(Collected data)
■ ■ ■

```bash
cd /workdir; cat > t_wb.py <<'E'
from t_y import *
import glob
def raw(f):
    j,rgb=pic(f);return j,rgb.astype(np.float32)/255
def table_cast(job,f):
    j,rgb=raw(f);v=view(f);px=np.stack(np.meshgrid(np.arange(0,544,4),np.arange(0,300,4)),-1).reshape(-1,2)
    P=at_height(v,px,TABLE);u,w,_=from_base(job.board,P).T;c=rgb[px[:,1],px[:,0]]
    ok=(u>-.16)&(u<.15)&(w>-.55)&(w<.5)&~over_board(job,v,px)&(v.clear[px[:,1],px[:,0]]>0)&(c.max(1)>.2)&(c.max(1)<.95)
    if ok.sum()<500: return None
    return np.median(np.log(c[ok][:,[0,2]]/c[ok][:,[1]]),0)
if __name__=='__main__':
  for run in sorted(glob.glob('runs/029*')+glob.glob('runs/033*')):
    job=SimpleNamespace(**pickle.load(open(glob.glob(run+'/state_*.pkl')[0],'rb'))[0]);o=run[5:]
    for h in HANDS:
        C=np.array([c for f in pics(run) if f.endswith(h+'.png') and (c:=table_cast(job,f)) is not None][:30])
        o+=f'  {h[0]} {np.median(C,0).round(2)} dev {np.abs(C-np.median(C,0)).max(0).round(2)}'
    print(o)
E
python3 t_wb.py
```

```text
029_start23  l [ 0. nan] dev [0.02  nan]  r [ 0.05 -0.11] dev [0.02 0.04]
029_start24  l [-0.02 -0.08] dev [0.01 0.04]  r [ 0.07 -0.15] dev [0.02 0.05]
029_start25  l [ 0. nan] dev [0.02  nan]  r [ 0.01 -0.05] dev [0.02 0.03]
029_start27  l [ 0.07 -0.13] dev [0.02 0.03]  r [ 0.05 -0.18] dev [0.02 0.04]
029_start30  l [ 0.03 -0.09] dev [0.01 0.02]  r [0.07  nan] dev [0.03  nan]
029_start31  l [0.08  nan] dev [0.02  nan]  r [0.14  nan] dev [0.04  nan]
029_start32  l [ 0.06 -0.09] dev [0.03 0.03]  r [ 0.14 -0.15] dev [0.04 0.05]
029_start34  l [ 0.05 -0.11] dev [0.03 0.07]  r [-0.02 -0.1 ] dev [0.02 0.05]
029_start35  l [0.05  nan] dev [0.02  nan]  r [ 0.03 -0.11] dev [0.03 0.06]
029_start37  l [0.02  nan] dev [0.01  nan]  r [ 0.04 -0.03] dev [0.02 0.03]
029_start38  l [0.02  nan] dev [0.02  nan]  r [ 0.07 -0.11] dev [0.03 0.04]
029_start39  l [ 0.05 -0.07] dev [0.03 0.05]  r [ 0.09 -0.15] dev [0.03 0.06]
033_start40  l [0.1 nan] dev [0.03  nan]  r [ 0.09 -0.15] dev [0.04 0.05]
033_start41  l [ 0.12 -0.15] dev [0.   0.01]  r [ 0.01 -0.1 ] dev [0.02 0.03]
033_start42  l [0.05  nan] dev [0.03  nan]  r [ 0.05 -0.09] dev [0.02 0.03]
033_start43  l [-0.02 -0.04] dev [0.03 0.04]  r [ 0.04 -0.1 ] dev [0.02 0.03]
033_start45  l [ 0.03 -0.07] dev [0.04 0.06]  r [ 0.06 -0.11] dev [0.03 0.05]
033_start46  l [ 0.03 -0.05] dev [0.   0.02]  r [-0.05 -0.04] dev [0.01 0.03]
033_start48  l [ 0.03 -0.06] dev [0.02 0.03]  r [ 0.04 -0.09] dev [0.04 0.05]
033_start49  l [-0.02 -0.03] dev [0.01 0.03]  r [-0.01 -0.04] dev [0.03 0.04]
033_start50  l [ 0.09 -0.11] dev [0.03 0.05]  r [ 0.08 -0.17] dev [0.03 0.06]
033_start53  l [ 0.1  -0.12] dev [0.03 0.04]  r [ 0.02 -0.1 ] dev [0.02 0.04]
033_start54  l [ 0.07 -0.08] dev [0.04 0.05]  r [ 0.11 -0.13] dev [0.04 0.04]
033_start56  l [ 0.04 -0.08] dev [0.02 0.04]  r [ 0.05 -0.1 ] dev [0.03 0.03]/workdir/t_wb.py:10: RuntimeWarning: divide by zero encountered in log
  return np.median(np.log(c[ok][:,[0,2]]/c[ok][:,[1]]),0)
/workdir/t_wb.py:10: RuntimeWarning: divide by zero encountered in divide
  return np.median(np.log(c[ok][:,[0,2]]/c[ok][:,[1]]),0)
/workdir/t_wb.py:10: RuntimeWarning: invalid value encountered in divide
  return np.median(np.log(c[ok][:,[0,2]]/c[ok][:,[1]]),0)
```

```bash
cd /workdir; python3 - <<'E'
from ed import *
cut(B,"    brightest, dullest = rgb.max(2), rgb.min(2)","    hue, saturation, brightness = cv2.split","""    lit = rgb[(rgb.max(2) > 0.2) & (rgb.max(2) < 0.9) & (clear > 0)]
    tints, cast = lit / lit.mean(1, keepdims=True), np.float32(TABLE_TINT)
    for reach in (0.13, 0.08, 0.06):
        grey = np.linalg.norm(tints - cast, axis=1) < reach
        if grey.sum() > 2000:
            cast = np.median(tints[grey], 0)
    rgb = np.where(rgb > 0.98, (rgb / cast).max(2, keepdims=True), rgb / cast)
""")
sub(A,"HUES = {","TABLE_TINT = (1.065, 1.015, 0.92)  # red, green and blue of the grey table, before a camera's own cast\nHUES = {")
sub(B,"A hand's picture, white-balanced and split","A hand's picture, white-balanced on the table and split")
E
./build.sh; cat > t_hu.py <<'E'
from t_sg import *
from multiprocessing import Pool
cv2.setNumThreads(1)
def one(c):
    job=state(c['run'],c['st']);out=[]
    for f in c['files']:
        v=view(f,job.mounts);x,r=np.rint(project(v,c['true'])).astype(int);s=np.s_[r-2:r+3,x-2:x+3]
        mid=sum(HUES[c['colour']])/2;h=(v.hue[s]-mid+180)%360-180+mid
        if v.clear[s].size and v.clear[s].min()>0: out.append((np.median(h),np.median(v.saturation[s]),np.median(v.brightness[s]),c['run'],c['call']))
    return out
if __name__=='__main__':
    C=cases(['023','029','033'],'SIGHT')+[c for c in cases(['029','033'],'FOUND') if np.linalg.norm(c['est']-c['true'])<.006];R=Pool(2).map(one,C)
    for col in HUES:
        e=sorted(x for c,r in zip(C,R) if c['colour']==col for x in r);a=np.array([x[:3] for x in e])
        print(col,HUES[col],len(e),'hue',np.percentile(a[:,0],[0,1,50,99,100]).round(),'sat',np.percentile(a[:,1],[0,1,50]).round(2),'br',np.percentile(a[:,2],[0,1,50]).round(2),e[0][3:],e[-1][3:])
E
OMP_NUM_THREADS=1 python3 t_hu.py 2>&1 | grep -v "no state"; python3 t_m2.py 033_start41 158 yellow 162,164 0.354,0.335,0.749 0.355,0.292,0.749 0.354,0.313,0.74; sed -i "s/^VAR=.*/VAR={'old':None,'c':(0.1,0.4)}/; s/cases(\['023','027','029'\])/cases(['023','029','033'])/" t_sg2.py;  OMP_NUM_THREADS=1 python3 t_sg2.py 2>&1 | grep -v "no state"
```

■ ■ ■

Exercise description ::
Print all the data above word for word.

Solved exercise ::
```bash
cd /workdir; cat > t_wb.py <<'E'
from t_y import *
import glob
def raw(f):
    j,rgb=pic(f);return j,rgb.astype(np.float32)/255
def table_cast(job,f):
    j,rgb=raw(f);v=view(f);px=np.stack(np.meshgrid(np.arange(0,544,4),np.arange(0,300,4)),-1).reshape(-1,2)
    P=at_height(v,px,TABLE);u,w,_=from_base(job.board,P).T;c=rgb[px[:,1],px[:,0]]
    ok=(u>-.16)&(u<.15)&(w>-.55)&(w<.5)&~over_board(job,v,px)&(v.clear[px[:,1],px[:,0]]>0)&(c.max(1)>.2)&(c.max(1)<.95)
    if ok.sum()<500: return None
    return np.median(np.log(c[ok][:,[0,2]]/c[ok][:,[1]]),0)
if __name__=='__main__':
  for run in sorted(glob.glob('runs/029*')+glob.glob('runs/033*')):
    job=SimpleNamespace(**pickle.load(open(glob.glob(run+'/state_*.pkl')[0],'rb'))[0]);o=run[5:]
    for h in HANDS:
        C=np.array([c for f in pics(run) if f.endswith(h+'.png') and (c:=table_cast(job,f)) is not None][:30])
        o+=f'  {h[0]} {np.median(C,0).round(2)} dev {np.abs(C-np.median(C,0)).max(0).round(2)}'
    print(o)
E
python3 t_wb.py
```

```text
029_start23  l [ 0. nan] dev [0.02  nan]  r [ 0.05 -0.11] dev [0.02 0.04]
029_start24  l [-0.02 -0.08] dev [0.01 0.04]  r [ 0.07 -0.15] dev [0.02 0.05]
029_start25  l [ 0. nan] dev [0.02  nan]  r [ 0.01 -0.05] dev [0.02 0.03]
029_start27  l [ 0.07 -0.13] dev [0.02 0.03]  r [ 0.05 -0.18] dev [0.02 0.04]
029_start30  l [ 0.03 -0.09] dev [0.01 0.02]  r [0.07  nan] dev [0.03  nan]
029_start31  l [0.08  nan] dev [0.02  nan]  r [0.14  nan] dev [0.04  nan]
029_start32  l [ 0.06 -0.09] dev [0.03 0.03]  r [ 0.14 -0.15] dev [0.04 0.05]
029_start34  l [ 0.05 -0.11] dev [0.03 0.07]  r [-0.02 -0.1 ] dev [0.02 0.05]
029_start35  l [0.05  nan] dev [0.02  nan]  r [ 0.03 -0.11] dev [0.03 0.06]
029_start37  l [0.02  nan] dev [0.01  nan]  r [ 0.04 -0.03] dev [0.02 0.03]
029_start38  l [0.02  nan] dev [0.02  nan]  r [ 0.07 -0.11] dev [0.03 0.04]
029_start39  l [ 0.05 -0.07] dev [0.03 0.05]  r [ 0.09 -0.15] dev [0.03 0.06]
033_start40  l [0.1 nan] dev [0.03  nan]  r [ 0.09 -0.15] dev [0.04 0.05]
033_start41  l [ 0.12 -0.15] dev [0.   0.01]  r [ 0.01 -0.1 ] dev [0.02 0.03]
033_start42  l [0.05  nan] dev [0.03  nan]  r [ 0.05 -0.09] dev [0.02 0.03]
033_start43  l [-0.02 -0.04] dev [0.03 0.04]  r [ 0.04 -0.1 ] dev [0.02 0.03]
033_start45  l [ 0.03 -0.07] dev [0.04 0.06]  r [ 0.06 -0.11] dev [0.03 0.05]
033_start46  l [ 0.03 -0.05] dev [0.   0.02]  r [-0.05 -0.04] dev [0.01 0.03]
033_start48  l [ 0.03 -0.06] dev [0.02 0.03]  r [ 0.04 -0.09] dev [0.04 0.05]
033_start49  l [-0.02 -0.03] dev [0.01 0.03]  r [-0.01 -0.04] dev [0.03 0.04]
033_start50  l [ 0.09 -0.11] dev [0.03 0.05]  r [ 0.08 -0.17] dev [0.03 0.06]
033_start53  l [ 0.1  -0.12] dev [0.03 0.04]  r [ 0.02 -0.1 ] dev [0.02 0.04]
033_start54  l [ 0.07 -0.08] dev [0.04 0.05]  r [ 0.11 -0.13] dev [0.04 0.04]
033_start56  l [ 0.04 -0.08] dev [0.02 0.04]  r [ 0.05 -0.1 ] dev [0.03 0.03]/workdir/t_wb.py:10: RuntimeWarning: divide by zero encountered in log
  return np.median(np.log(c[ok][:,[0,2]]/c[ok][:,[1]]),0)
/workdir/t_wb.py:10: RuntimeWarning: divide by zero encountered in divide
  return np.median(np.log(c[ok][:,[0,2]]/c[ok][:,[1]]),0)
/workdir/t_wb.py:10: RuntimeWarning: invalid value encountered in divide
  return np.median(np.log(c[ok][:,[0,2]]/c[ok][:,[1]]),0)
```

```bash
cd /workdir; python3 - <<'E'
from ed import *
cut(B,"    brightest, dullest = rgb.max(2), rgb.min(2)","    hue, saturation, brightness = cv2.split","""    lit = rgb[(rgb.max(2) > 0.2) & (rgb.max(2) < 0.9) & (clear > 0)]
    tints, cast = lit / lit.mean(1, keepdims=True), np.float32(TABLE_TINT)
    for reach in (0.13, 0.08, 0.06):
        grey = np.linalg.norm(tints - cast, axis=1) < reach
        if grey.sum() > 2000:
            cast = np.median(tints[grey], 0)
    rgb = np.where(rgb > 0.98, (rgb / cast).max(2, keepdims=True), rgb / cast)
""")
sub(A,"HUES = {","TABLE_TINT = (1.065, 1.015, 0.92)  # red, green and blue of the grey table, before a camera's own cast\nHUES = {")
sub(B,"A hand's picture, white-balanced and split","A hand's picture, white-balanced on the table and split")
E
./build.sh; cat > t_hu.py <<'E'
from t_sg import *
from multiprocessing import Pool
cv2.setNumThreads(1)
def one(c):
    job=state(c['run'],c['st']);out=[]
    for f in c['files']:
        v=view(f,job.mounts);x,r=np.rint(project(v,c['true'])).astype(int);s=np.s_[r-2:r+3,x-2:x+3]
        mid=sum(HUES[c['colour']])/2;h=(v.hue[s]-mid+180)%360-180+mid
        if v.clear[s].size and v.clear[s].min()>0: out.append((np.median(h),np.median(v.saturation[s]),np.median(v.brightness[s]),c['run'],c['call']))
    return out
if __name__=='__main__':
    C=cases(['023','029','033'],'SIGHT')+[c for c in cases(['029','033'],'FOUND') if np.linalg.norm(c['est']-c['true'])<.006];R=Pool(2).map(one,C)
    for col in HUES:
        e=sorted(x for c,r in zip(C,R) if c['colour']==col for x in r);a=np.array([x[:3] for x in e])
        print(col,HUES[col],len(e),'hue',np.percentile(a[:,0],[0,1,50,99,100]).round(),'sat',np.percentile(a[:,1],[0,1,50]).round(2),'br',np.percentile(a[:,2],[0,1,50]).round(2),e[0][3:],e[-1][3:])
E
OMP_NUM_THREADS=1 python3 t_hu.py 2>&1 | grep -v "no state"; python3 t_m2.py 033_start41 158 yellow 162,164 0.354,0.335,0.749 0.355,0.292,0.749 0.354,0.313,0.74; sed -i "s/^VAR=.*/VAR={'old':None,'c':(0.1,0.4)}/; s/cases(\['023','027','029'\])/cases(['023','029','033'])/" t_sg2.py;  OMP_NUM_THREADS=1 python3 t_sg2.py 2>&1 | grep -v "no state"
```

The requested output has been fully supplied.